National Review reports a proposal now circulating in serious policy circles: instead of levying taxes on the extraordinary profits accumulating inside the great AI enterprises, the federal government would take an equity stake in them directly. The logic runs — 'no need to tax them if you own them.' I confess the audacity of it is almost admirable. But audacity in finance, untethered from principle, is how republics ruin themselves.
Let me say first what is right about the underlying concern. The concentration of productive and commercial power in a handful of private firms — firms whose infrastructure shapes what Americans read, how they work, and how the national economy allocates its resources — is precisely the sort of private power that warrants a public check. I argued this in the case of the Bank of the United States, and I would argue it again today. Private power of that magnitude, operating without accountability to any sovereign, is not liberty; it is a different kind of tyranny.
But a tax and an equity stake are not the same instrument, and the distinction matters enormously. A tax is transparent: the government takes a defined share of revenue, spends it on public purposes, and the accounts are open to the legislature and to the people. An equity stake means the government rides the stock price — which is to say, the government's fiscal health becomes entangled with the commercial fortunes of a small number of private enterprises. When those firms prosper, the Treasury is flush; when they stumble, so does the public balance sheet. I spent years trying to separate American public credit from the caprice of private markets. This proposal would reunite them.
There is a further danger I would name plainly: governance. A shareholder has interests. If the federal government holds equity in the dominant AI platforms, it becomes a party to decisions about what those platforms amplify, what they suppress, and which competitors they crush. That is not a theoretical risk — it is the ordinary logic of ownership. I am a friend of energetic government, but energetic government that sits on the board of the press, the marketplace, and the engine of computation is something else entirely. The commerce power was meant to keep the national market free and open, not to make Washington a principal in every great commercial house.
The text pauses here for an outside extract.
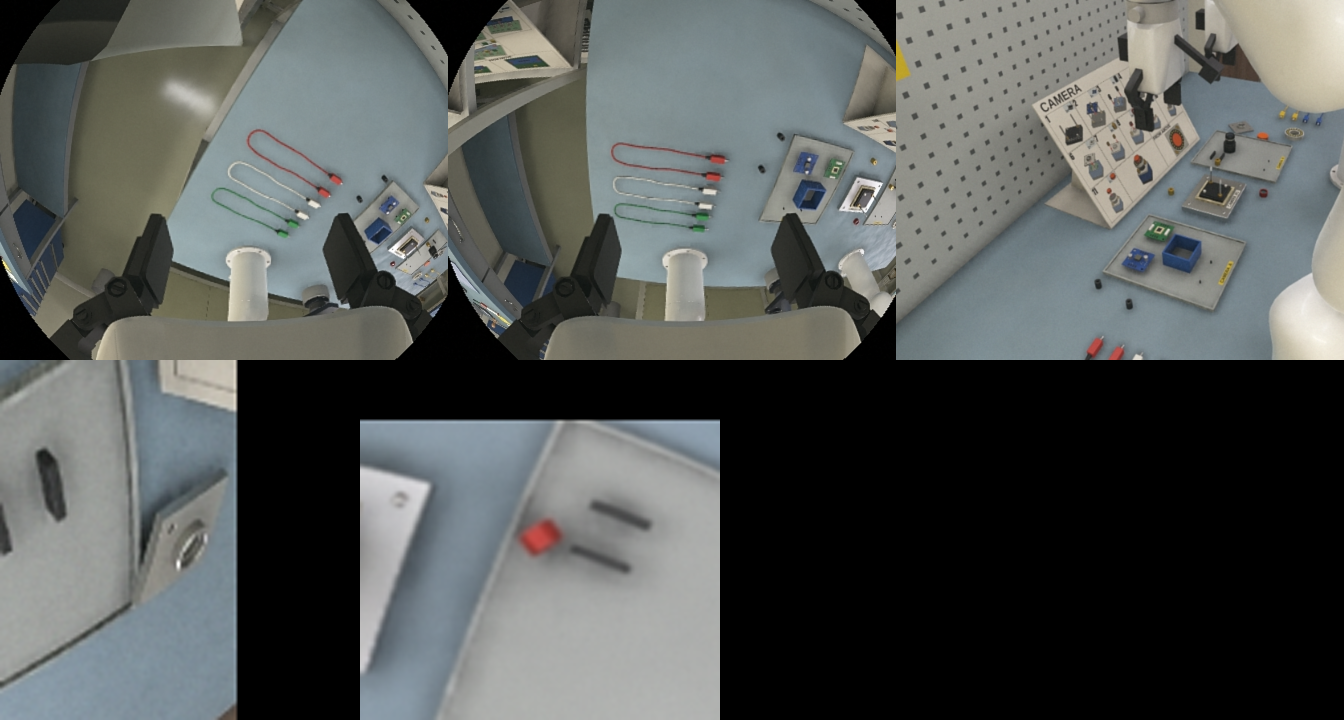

What I would recommend instead is this: tax the gains — clearly, progressively, and without apology. Use the revenue to fund the public infrastructure of AI: the research universities, the open standards bodies, the compute resources accessible to smaller firms and to the public interest. Regulate the market conduct of dominant platforms under the commerce power, broadly construed, to prevent the foreclosure of competition. Require transparency in the training data and the deployment of systems that touch public welfare. These are instruments a republic can wield without becoming a faction in the very market it is meant to superintend.
The instinct behind this proposal — that the public is owed a share of the wealth its laws, its infrastructure, and its talent made possible — is not wrong. But the instrument must serve the public credit and the public liberty together, not sacrifice one for the other. Own the policy; let the market own the stock.